Repository to hold the data and materials for the Wonderful Wednesday webinar series https://www.psiweb.org/sigs-special-interest-groups/visualisation/welcome-to-wonderful-wednesdays
The aim of the challenge to to design a visual patient listing or patient profile.
We are interested in novel ways to present a combination of measurements for an individual patient. For example, how can we combine information on a patients adverse events, lab measurements, medication use, vital signs, etc. We are looking for interesting ways to combine different measurements that provide new insights and help inform study teams.
The challenge aim is to provide example of how to present individual patient information.
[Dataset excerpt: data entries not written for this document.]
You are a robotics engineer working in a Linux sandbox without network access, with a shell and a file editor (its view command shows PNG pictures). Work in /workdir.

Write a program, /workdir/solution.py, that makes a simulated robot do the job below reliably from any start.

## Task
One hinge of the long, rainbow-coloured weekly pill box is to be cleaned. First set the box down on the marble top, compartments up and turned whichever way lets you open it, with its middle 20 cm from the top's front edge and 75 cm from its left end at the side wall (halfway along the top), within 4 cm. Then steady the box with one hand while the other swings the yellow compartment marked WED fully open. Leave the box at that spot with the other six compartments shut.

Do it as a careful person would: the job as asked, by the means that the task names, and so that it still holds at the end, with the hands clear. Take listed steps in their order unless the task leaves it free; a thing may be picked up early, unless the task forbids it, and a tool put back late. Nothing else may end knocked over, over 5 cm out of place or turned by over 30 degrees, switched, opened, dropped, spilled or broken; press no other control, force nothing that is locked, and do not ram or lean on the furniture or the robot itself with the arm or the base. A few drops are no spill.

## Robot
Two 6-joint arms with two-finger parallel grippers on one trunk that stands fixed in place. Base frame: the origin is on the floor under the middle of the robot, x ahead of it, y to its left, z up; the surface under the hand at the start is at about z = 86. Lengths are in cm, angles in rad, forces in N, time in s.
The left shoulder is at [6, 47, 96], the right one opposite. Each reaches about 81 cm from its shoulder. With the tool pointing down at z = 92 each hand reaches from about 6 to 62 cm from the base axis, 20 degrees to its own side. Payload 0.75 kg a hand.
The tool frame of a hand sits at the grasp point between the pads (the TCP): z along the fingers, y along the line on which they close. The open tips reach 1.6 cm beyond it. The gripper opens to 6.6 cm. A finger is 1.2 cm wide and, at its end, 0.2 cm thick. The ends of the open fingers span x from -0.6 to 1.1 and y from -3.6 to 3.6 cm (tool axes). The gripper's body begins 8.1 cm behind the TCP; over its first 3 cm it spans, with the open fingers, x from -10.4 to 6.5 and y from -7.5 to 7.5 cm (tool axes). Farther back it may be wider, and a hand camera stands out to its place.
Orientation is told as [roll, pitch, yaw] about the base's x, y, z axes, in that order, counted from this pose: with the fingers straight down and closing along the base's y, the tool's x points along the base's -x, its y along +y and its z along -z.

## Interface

In other words, how to best design visualizations that combine measurements at the patient level in an informative manner.
We revisit the Alzheimer data from a previous challenge. The data sets are in ADaM format following the CDISC standard.
In this challenge we will focus not only on the ADSL (subject level) data but also:
In this challenge we have filtered the data for an individual patient
and stored the files as .csv. We provide example data sets as /csv
files for a specific patient. For example,
adsl-01-701-1146.csv provides the study demog
data for patient 01-701-1146,
adae-01-701-1146.csv provides the adverse event
information for the same patient, and so on.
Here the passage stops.